SEQUENCIAMENTO DO GENE G
Para as amostras que exibiram amplificação para o gene G, a purificação do produto RT-PCR foi realizada com o kit comercial QIAquick PCR Purification (QIAGEN, Maryland, EUA) seguindo as instruções do fabricante. O produto purificado foi quantificado para determinar a concentração de DNA e depois utilizado na reação de sequenciamento com o kit Big Dye® terminator Cycle Sequencing v3.1 (Applied Biosystem, Life Technologies, Califórnia, EUA). Posteriormente, as amostras foram submetidas à precipitação com isopropanol e etanol para remover o excesso de bases marcadas não incorporadas na reação. Após a precipitação, os espécimes foram novamente suspensos em formamida altamente deionizada e submetidos à eletroforese por sequenciamento automatizado ABIPrism 3130xl (Applied Biosystem, Foster City, EUA).
ANÁLISE DA SEQUÊNCIA DE NUCLEOTÍDIOS E INFERÊNCIAS FILOGENÉTICAS
As sequências obtidas do gene G foram montadas usando o software CAP326, alinhadas com MAFFT v7.22127 e editado com o Geneious v8.1.7 Bioinformatics Suite28 e comparado com sequências de outros vírus isolados e disponíveis no banco de genes GenBank, do programa BLAST29.
A análise filogenética foi realizada em três etapas. Primeiramente, foi usado o programa IQ-TREE v1.3.230 para escolher o modelo evolutivo mais apropriado para a realização da análise mais semelhante. Posteriormente, a reconstrução filogenética foi feita no mesmo software IQ-TREE30. Também foi realizado o teste de confiabilidade não paramétrico com 100 cópias pelo método bootstrap e, por fim, o software Fig Tree v1.4.231 foi usado para a edição da árvore filogenética gerada.
NÚMEROS DE ADESÃO DE SEQUÊNCIA NUCLEOTÍDICA
Os números de acesso GenBank das sequências de nucleotídeos obtidas no presente estudo são MF384372 à MF384416 para o gene G.
ANÁLISE ESTATÍSTICA
A análise de resíduos, pelo teste qui-quadrado, foi realizada para avaliar a diferença entre as frequências das infecções por VRSH e a faixa etária, utilizando o software BioEstat v5.0. O resultado p < 0,05 foi considerado estatisticamente significante.

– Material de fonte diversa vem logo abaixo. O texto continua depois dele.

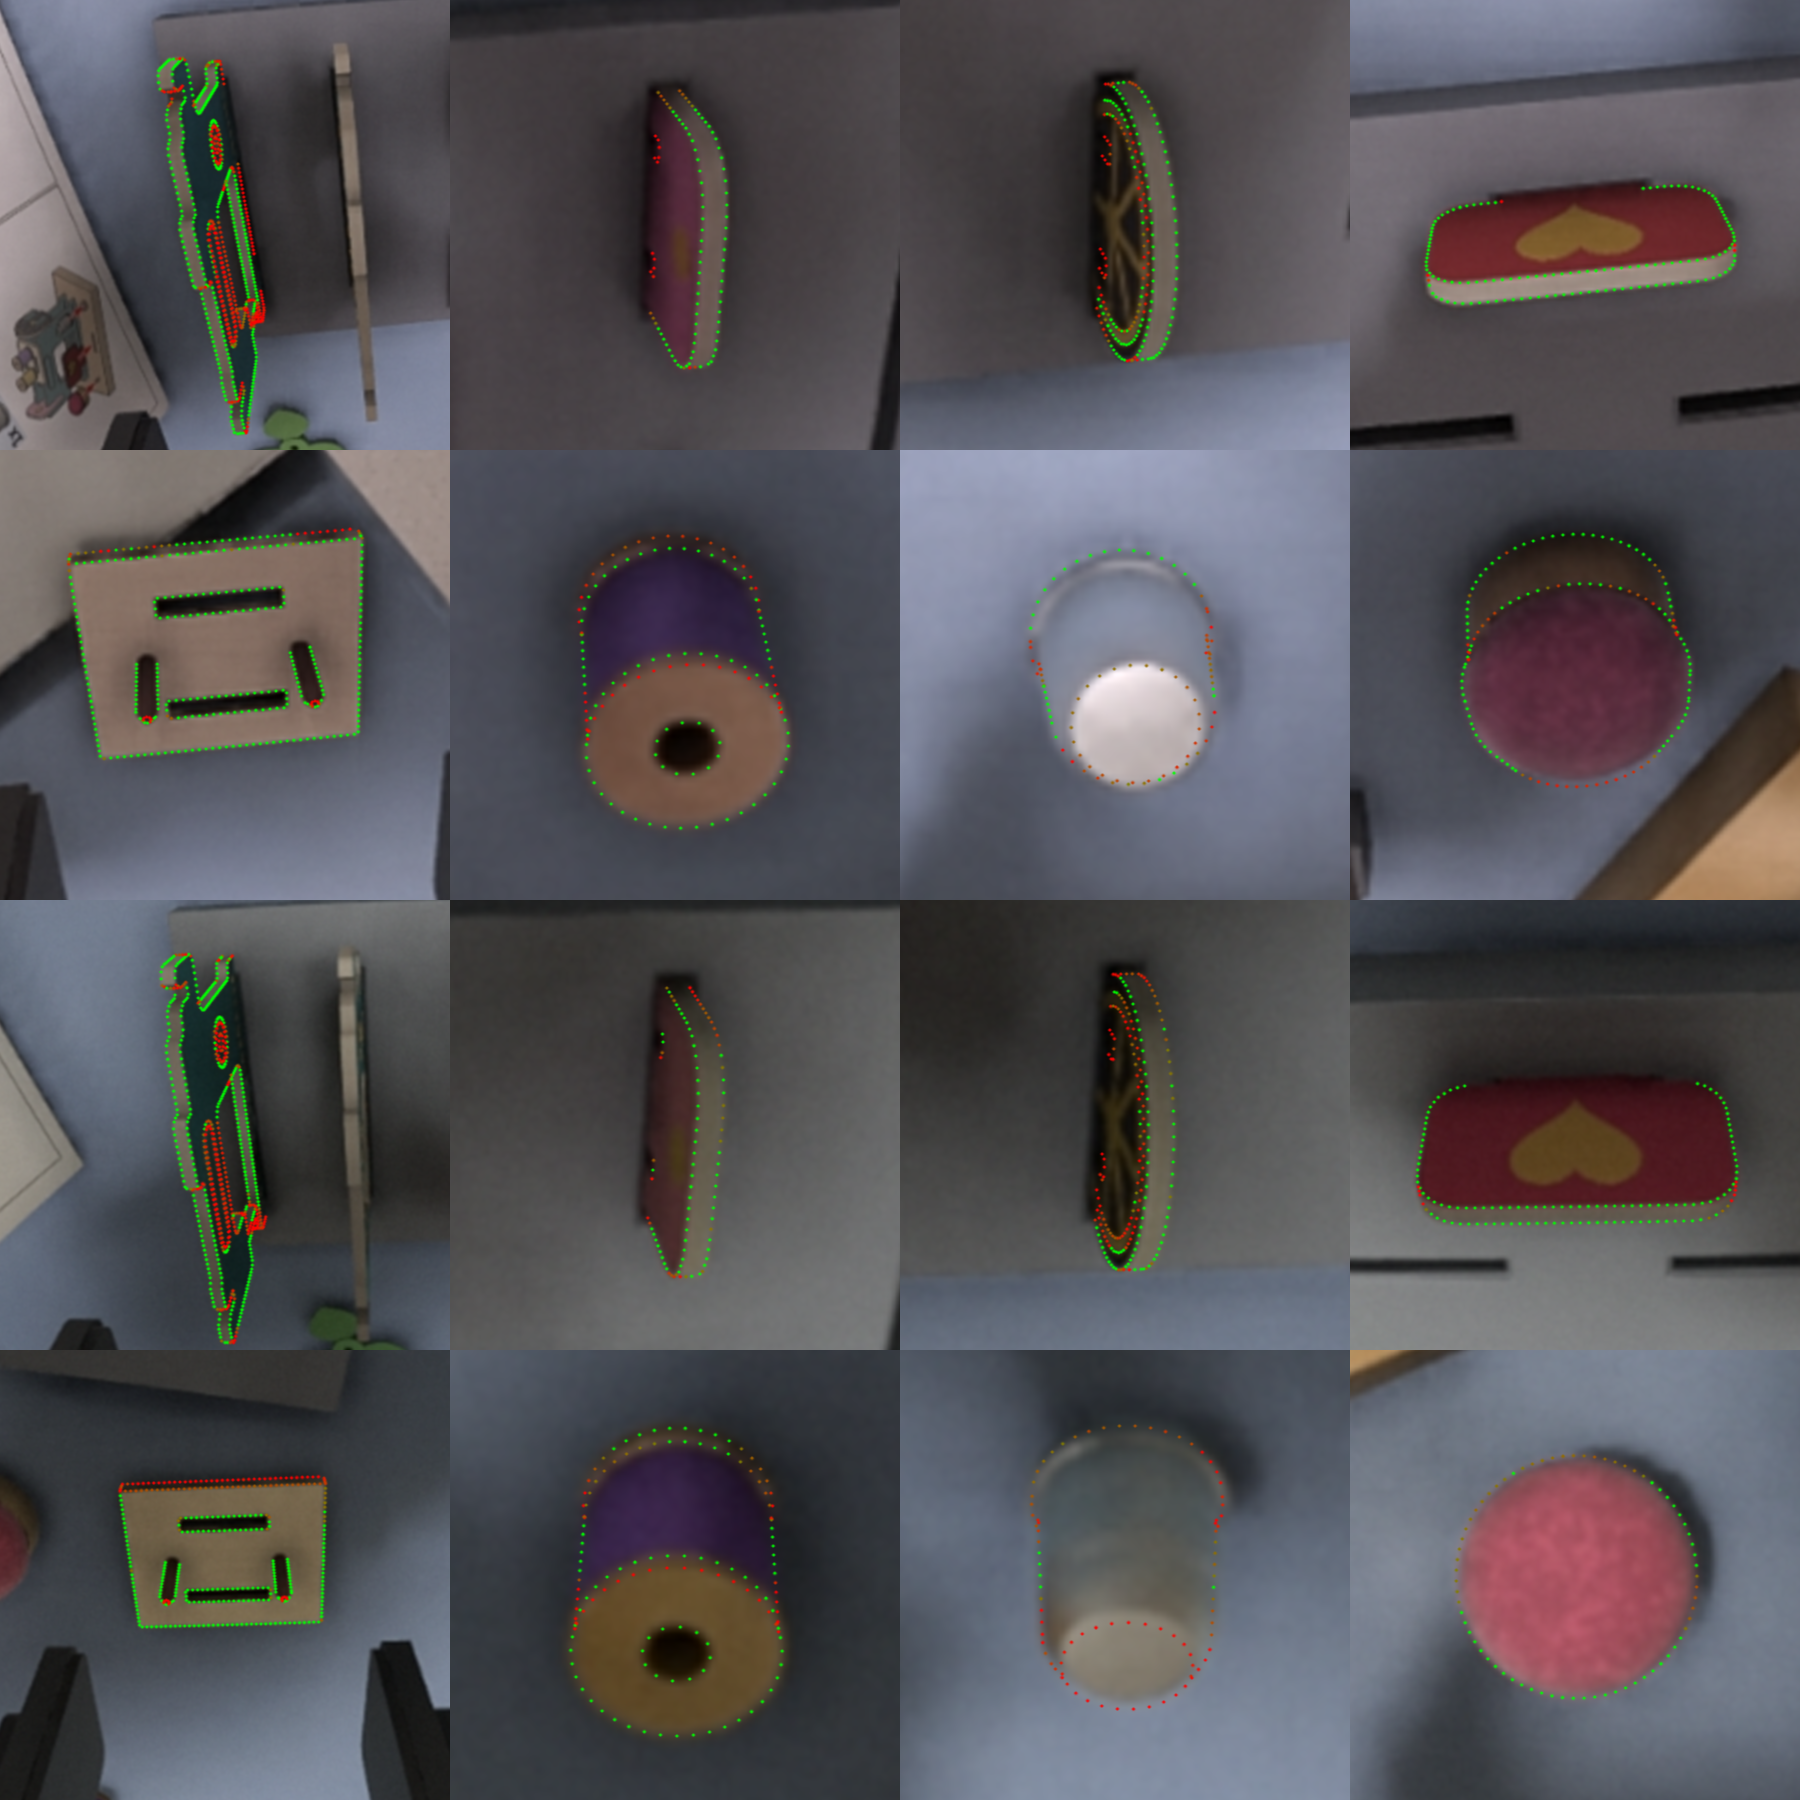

APROVAÇÃO NO COMITÊ DE ÉTICA
A presente investigação seguiu todas as orientações contidas na Resolução CNS nº 466/2012 do Conselho Nacional de Ética em Pesquisa (CONEP) e foi aprovada pelo Comitê de Ética em Pesquisa com Seres Humanos do Instituto Evandro Chagas, em 4 de abril de 2016, sob o parecer número 1.476.113.
RESULTADOS
Foram analisados 1.082 espécimes clínicos de pacientes com diagnóstico clínico de IRA. Desse total, 57 (5,3%) foram positivos para VRSH pelo qRT-PCR, dos quais 45 (78,9%) apresentaram efeito citopático.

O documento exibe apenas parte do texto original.